Every accountant in America has the same conversation with sole proprietors who started making decent money. "You should elect S-Corp status. You'll save on self-employment tax." Most of the time, the recommendation is right. Some of the time, it isn't. And every once in a while, it's actively bad advice for the business in front of them.
The S-Corp election (filed on Form 2553 with the IRS) changes how a business is taxed. Without it, an LLC owner pays self-employment tax — 15.3% — on every dollar of profit. With it, the owner is required to pay themselves a reasonable salary, and only that salary is subject to payroll tax. Everything else gets distributed and skips the 15.3%.
That math sounds appealing right up until you look at the cost of actually running an S-Corp.
You have to set up payroll. That's another monthly filing, plus quarterly state and federal payroll returns, plus a W-2 at year-end. You have to file a separate tax return for the business — Form 1120S. You have to track your reasonable compensation and be ready to defend it if the IRS asks. And in some states, you'll pay a franchise tax or a minimum annual fee just for the privilege of having an S-Corp.
Add all that up and the breakeven isn't where most accountants quote it.

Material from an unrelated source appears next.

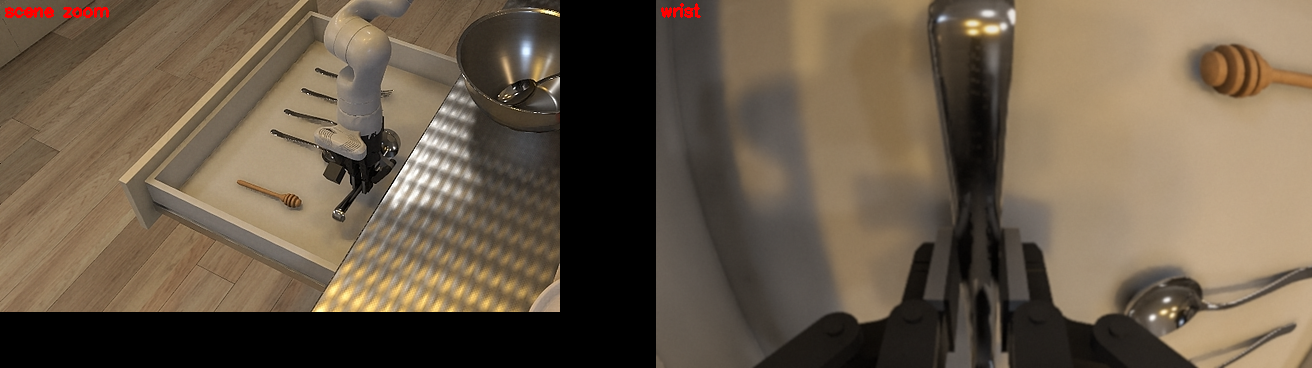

The S-Corp election starts saving real money around $60,000 to $80,000 in net profit. Below that, the costs eat most of the savings.
The number that actually matters is net profit. For a single-owner business, the election starts saving real money around $60,000 to $80,000 in net profit. Below that, the payroll and filing costs eat most of the tax savings. Above $100,000, the savings get serious — usually $4,000 to $10,000 a year depending on the salary level. Above $250,000, it's almost always the right call.
But the number is net profit, not revenue. A consulting firm with $400K in revenue and $40K in profit doesn't benefit from the election. A subcontractor with $120K in revenue and $90K in profit does.
Reasonable compensation isn't a formula. Once you make the election, the IRS expects you to pay yourself a reasonable salary for the work you do. That number isn't "whatever's left after expenses," and it isn't "as low as possible." It's a benchmarking exercise — what would the business pay someone else to do this job? Set the salary too low and you'll lose an audit. Set it too high and you'll give back the savings the election was supposed to create. The right answer usually sits between 40% and 70% of net profit, depending on the industry and how involved you are day-to-day.
A few situations where the election doesn't help. Multiple owners with different levels of involvement — an S-Corp forces a single class of stock, which limits how profits can be split. A business expecting losses in the first year or two — S-Corp losses pass through, but with restrictions LLC partnerships don't have. A business operating in California, where the franchise tax and minimum annual fee can eat the savings on smaller S-Corps. And any business planning to bring on a non-resident or non-individual investor — S-Corps have ownership restrictions LLCs don't.
The election isn't easily reversible. Once you're an S-Corp, switching back usually means a five-year waiting period under most circumstances. Which is why we don't recommend the election until the numbers actually pencil — and why we revisit the math every year as the business grows.
If your accountant pushed the election when you were earning $45K and now your profit has grown to a place where it makes real sense, that's good news. If they pushed it years ago and the savings still aren't showing up after you factor in payroll service and the separate return, that's a conversation worth having before another tax season passes.